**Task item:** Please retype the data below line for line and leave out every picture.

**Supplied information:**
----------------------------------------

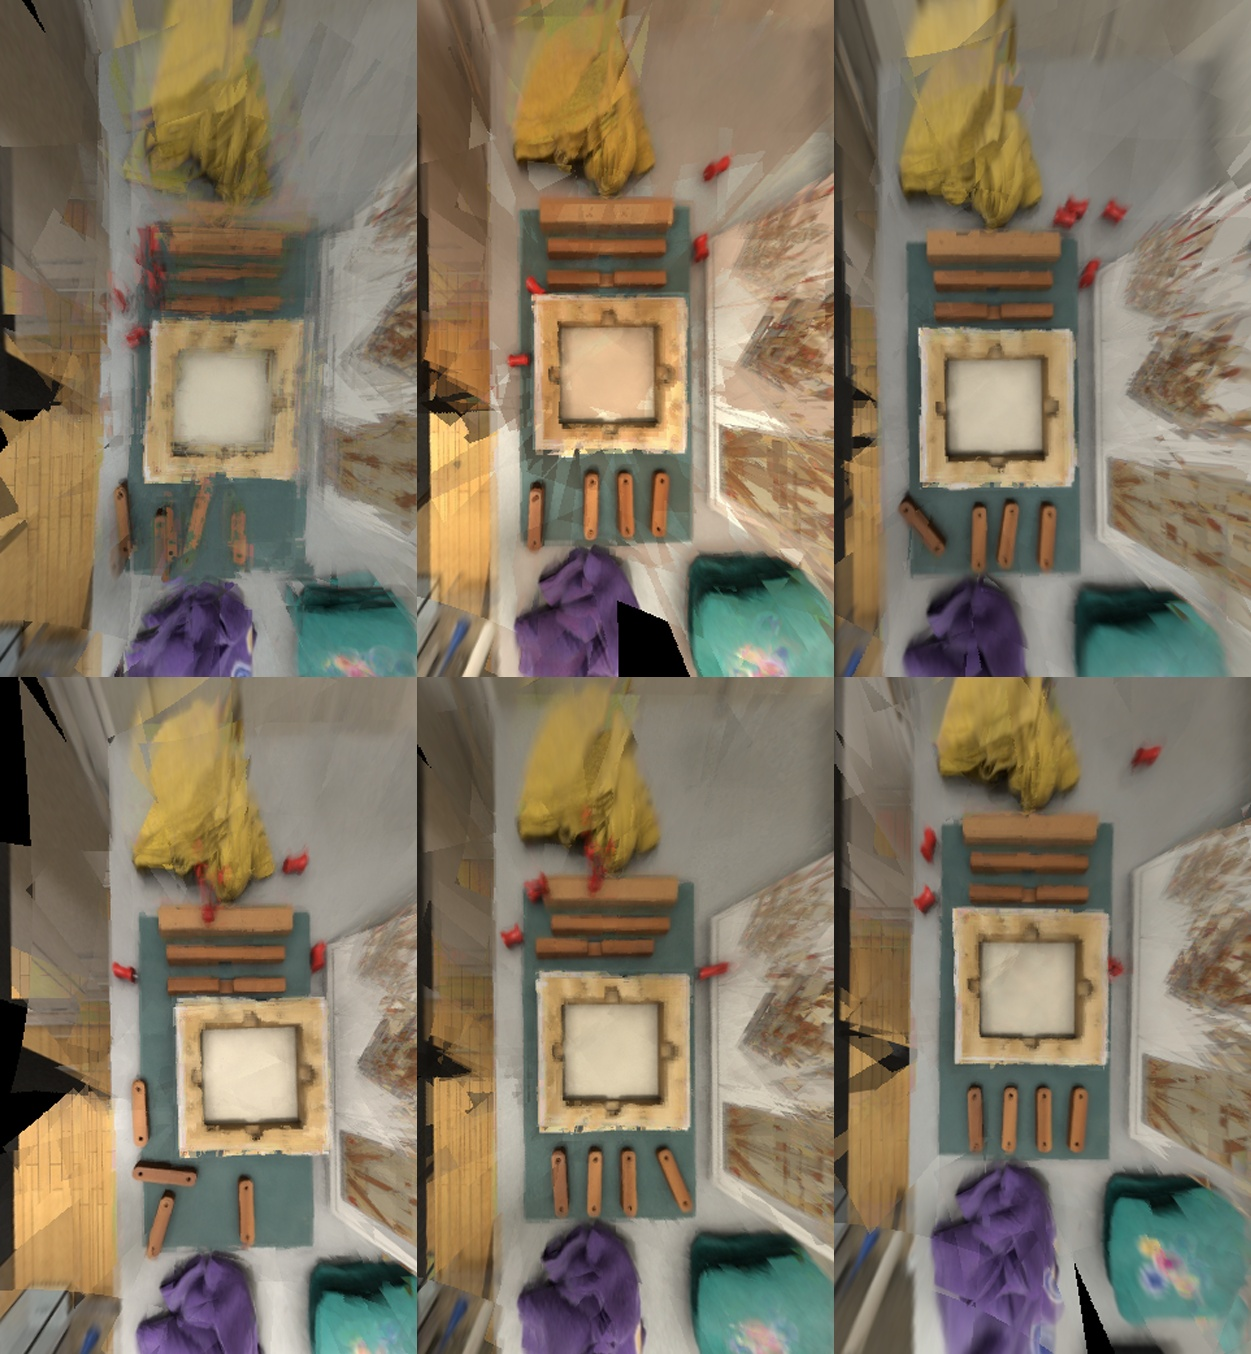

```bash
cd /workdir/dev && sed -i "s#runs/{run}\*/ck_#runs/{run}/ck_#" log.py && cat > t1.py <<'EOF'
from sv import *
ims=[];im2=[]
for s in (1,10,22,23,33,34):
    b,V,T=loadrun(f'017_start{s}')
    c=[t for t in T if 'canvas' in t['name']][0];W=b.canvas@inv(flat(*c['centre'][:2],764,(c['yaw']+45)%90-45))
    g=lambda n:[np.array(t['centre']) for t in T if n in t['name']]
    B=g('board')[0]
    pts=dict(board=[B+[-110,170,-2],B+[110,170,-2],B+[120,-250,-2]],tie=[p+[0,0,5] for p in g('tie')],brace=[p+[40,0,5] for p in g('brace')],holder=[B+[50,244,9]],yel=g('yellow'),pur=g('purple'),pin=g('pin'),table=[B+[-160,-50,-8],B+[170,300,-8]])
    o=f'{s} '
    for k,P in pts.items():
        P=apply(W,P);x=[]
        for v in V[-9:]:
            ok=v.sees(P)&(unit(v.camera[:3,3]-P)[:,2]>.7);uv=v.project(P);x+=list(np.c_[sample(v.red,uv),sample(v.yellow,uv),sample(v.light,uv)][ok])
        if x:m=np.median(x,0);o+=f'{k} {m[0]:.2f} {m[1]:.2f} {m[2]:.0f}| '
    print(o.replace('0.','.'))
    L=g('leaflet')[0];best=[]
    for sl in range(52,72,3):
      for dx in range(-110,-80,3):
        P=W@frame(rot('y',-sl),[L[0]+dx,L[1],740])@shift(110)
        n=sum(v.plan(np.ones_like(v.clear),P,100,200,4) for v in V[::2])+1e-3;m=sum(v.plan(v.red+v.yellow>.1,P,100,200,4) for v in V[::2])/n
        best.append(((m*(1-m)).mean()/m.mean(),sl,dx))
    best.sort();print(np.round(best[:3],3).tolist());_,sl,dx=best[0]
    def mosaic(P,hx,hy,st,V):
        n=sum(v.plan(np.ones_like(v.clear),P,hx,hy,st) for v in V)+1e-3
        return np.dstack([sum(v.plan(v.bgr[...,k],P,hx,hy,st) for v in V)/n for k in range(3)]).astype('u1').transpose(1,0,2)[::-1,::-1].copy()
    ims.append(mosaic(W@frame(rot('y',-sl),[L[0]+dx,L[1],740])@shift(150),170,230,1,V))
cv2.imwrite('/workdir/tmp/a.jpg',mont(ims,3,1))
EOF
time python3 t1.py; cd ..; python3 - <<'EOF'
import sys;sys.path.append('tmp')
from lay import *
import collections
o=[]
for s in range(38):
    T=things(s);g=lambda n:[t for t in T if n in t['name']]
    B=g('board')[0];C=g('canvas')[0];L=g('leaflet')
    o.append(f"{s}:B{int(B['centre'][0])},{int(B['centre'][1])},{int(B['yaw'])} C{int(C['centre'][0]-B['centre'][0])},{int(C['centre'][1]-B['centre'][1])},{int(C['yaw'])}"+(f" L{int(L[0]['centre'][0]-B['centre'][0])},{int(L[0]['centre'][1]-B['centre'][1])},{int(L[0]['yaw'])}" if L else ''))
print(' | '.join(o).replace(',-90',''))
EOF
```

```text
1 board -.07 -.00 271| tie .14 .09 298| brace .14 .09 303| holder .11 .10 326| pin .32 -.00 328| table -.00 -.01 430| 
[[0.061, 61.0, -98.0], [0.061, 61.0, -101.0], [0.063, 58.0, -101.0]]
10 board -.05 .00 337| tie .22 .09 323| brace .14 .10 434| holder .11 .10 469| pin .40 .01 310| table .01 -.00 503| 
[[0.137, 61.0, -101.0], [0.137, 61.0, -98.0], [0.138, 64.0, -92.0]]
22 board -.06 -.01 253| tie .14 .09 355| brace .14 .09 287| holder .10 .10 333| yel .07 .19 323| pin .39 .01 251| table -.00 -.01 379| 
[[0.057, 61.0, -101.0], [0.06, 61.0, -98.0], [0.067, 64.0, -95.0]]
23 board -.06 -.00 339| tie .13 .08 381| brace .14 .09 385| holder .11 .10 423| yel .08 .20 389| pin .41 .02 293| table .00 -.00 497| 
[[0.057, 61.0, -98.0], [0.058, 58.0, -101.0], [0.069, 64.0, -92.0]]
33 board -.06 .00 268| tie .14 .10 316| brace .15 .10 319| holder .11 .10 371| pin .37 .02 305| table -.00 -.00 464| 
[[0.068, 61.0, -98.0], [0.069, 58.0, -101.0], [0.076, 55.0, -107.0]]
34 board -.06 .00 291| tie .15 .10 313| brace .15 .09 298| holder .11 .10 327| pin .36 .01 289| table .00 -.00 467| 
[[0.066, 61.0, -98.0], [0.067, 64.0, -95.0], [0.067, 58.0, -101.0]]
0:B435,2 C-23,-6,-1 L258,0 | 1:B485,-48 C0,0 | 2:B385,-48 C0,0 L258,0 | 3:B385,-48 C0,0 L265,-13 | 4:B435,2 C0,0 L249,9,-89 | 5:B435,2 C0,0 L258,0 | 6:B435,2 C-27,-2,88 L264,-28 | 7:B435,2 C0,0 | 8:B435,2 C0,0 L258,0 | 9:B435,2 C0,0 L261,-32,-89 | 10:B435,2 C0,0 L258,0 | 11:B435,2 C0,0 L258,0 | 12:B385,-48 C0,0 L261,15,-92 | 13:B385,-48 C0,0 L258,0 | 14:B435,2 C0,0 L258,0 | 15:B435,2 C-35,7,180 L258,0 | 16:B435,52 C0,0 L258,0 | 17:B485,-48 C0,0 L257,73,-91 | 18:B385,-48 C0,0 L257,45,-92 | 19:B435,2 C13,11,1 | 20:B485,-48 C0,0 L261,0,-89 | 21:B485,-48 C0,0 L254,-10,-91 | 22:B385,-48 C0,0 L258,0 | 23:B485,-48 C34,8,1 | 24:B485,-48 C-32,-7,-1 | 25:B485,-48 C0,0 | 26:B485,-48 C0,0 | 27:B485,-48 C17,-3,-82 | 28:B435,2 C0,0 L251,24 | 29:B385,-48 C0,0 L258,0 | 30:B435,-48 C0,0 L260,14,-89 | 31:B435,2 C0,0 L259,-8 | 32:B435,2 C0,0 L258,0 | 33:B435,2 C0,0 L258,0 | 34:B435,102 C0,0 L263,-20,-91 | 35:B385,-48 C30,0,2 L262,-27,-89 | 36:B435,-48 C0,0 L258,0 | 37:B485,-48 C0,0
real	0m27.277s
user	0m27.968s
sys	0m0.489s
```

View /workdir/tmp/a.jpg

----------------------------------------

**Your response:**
```bash
cd /workdir/dev && sed -i "s#runs/{run}\*/ck_#runs/{run}/ck_#" log.py && cat > t1.py <<'EOF'
from sv import *
ims=[];im2=[]
for s in (1,10,22,23,33,34):
    b,V,T=loadrun(f'017_start{s}')
    c=[t for t in T if 'canvas' in t['name']][0];W=b.canvas@inv(flat(*c['centre'][:2],764,(c['yaw']+45)%90-45))
    g=lambda n:[np.array(t['centre']) for t in T if n in t['name']]
    B=g('board')[0]
    pts=dict(board=[B+[-110,170,-2],B+[110,170,-2],B+[120,-250,-2]],tie=[p+[0,0,5] for p in g('tie')],brace=[p+[40,0,5] for p in g('brace')],holder=[B+[50,244,9]],yel=g('yellow'),pur=g('purple'),pin=g('pin'),table=[B+[-160,-50,-8],B+[170,300,-8]])
    o=f'{s} '
    for k,P in pts.items():
        P=apply(W,P);x=[]
        for v in V[-9:]:
            ok=v.sees(P)&(unit(v.camera[:3,3]-P)[:,2]>.7);uv=v.project(P);x+=list(np.c_[sample(v.red,uv),sample(v.yellow,uv),sample(v.light,uv)][ok])
        if x:m=np.median(x,0);o+=f'{k} {m[0]:.2f} {m[1]:.2f} {m[2]:.0f}| '
    print(o.replace('0.','.'))
    L=g('leaflet')[0];best=[]
    for sl in range(52,72,3):
      for dx in range(-110,-80,3):
        P=W@frame(rot('y',-sl),[L[0]+dx,L[1],740])@shift(110)
        n=sum(v.plan(np.ones_like(v.clear),P,100,200,4) for v in V[::2])+1e-3;m=sum(v.plan(v.red+v.yellow>.1,P,100,200,4) for v in V[::2])/n
        best.append(((m*(1-m)).mean()/m.mean(),sl,dx))
    best.sort();print(np.round(best[:3],3).tolist());_,sl,dx=best[0]
    def mosaic(P,hx,hy,st,V):
        n=sum(v.plan(np.ones_like(v.clear),P,hx,hy,st) for v in V)+1e-3
        return np.dstack([sum(v.plan(v.bgr[...,k],P,hx,hy,st) for v in V)/n for k in range(3)]).astype('u1').transpose(1,0,2)[::-1,::-1].copy()
    ims.append(mosaic(W@frame(rot('y',-sl),[L[0]+dx,L[1],740])@shift(150),170,230,1,V))
cv2.imwrite('/workdir/tmp/a.jpg',mont(ims,3,1))
EOF
time python3 t1.py; cd ..; python3 - <<'EOF'
import sys;sys.path.append('tmp')
from lay import *
import collections
o=[]
for s in range(38):
    T=things(s);g=lambda n:[t for t in T if n in t['name']]
    B=g('board')[0];C=g('canvas')[0];L=g('leaflet')
    o.append(f"{s}:B{int(B['centre'][0])},{int(B['centre'][1])},{int(B['yaw'])} C{int(C['centre'][0]-B['centre'][0])},{int(C['centre'][1]-B['centre'][1])},{int(C['yaw'])}"+(f" L{int(L[0]['centre'][0]-B['centre'][0])},{int(L[0]['centre'][1]-B['centre'][1])},{int(L[0]['yaw'])}" if L else ''))
print(' | '.join(o).replace(',-90',''))
EOF
```

```text
1 board -.07 -.00 271| tie .14 .09 298| brace .14 .09 303| holder .11 .10 326| pin .32 -.00 328| table -.00 -.01 430| 
[[0.061, 61.0, -98.0], [0.061, 61.0, -101.0], [0.063, 58.0, -101.0]]
10 board -.05 .00 337| tie .22 .09 323| brace .14 .10 434| holder .11 .10 469| pin .40 .01 310| table .01 -.00 503| 
[[0.137, 61.0, -101.0], [0.137, 61.0, -98.0], [0.138, 64.0, -92.0]]
22 board -.06 -.01 253| tie .14 .09 355| brace .14 .09 287| holder .10 .10 333| yel .07 .19 323| pin .39 .01 251| table -.00 -.01 379| 
[[0.057, 61.0, -101.0], [0.06, 61.0, -98.0], [0.067, 64.0, -95.0]]
23 board -.06 -.00 339| tie .13 .08 381| brace .14 .09 385| holder .11 .10 423| yel .08 .20 389| pin .41 .02 293| table .00 -.00 497| 
[[0.057, 61.0, -98.0], [0.058, 58.0, -101.0], [0.069, 64.0, -92.0]]
33 board -.06 .00 268| tie .14 .10 316| brace .15 .10 319| holder .11 .10 371| pin .37 .02 305| table -.00 -.00 464| 
[[0.068, 61.0, -98.0], [0.069, 58.0, -101.0], [0.076, 55.0, -107.0]]
34 board -.06 .00 291| tie .15 .10 313| brace .15 .09 298| holder .11 .10 327| pin .36 .01 289| table .00 -.00 467| 
[[0.066, 61.0, -98.0], [0.067, 64.0, -95.0], [0.067, 58.0, -101.0]]
0:B435,2 C-23,-6,-1 L258,0 | 1:B485,-48 C0,0 | 2:B385,-48 C0,0 L258,0 | 3:B385,-48 C0,0 L265,-13 | 4:B435,2 C0,0 L249,9,-89 | 5:B435,2 C0,0 L258,0 | 6:B435,2 C-27,-2,88 L264,-28 | 7:B435,2 C0,0 | 8:B435,2 C0,0 L258,0 | 9:B435,2 C0,0 L261,-32,-89 | 10:B435,2 C0,0 L258,0 | 11:B435,2 C0,0 L258,0 | 12:B385,-48 C0,0 L261,15,-92 | 13:B385,-48 C0,0 L258,0 | 14:B435,2 C0,0 L258,0 | 15:B435,2 C-35,7,180 L258,0 | 16:B435,52 C0,0 L258,0 | 17:B485,-48 C0,0 L257,73,-91 | 18:B385,-48 C0,0 L257,45,-92 | 19:B435,2 C13,11,1 | 20:B485,-48 C0,0 L261,0,-89 | 21:B485,-48 C0,0 L254,-10,-91 | 22:B385,-48 C0,0 L258,0 | 23:B485,-48 C34,8,1 | 24:B485,-48 C-32,-7,-1 | 25:B485,-48 C0,0 | 26:B485,-48 C0,0 | 27:B485,-48 C17,-3,-82 | 28:B435,2 C0,0 L251,24 | 29:B385,-48 C0,0 L258,0 | 30:B435,-48 C0,0 L260,14,-89 | 31:B435,2 C0,0 L259,-8 | 32:B435,2 C0,0 L258,0 | 33:B435,2 C0,0 L258,0 | 34:B435,102 C0,0 L263,-20,-91 | 35:B385,-48 C30,0,2 L262,-27,-89 | 36:B435,-48 C0,0 L258,0 | 37:B485,-48 C0,0
real	0m27.277s
user	0m27.968s
sys	0m0.489s
```

View /workdir/tmp/a.jpg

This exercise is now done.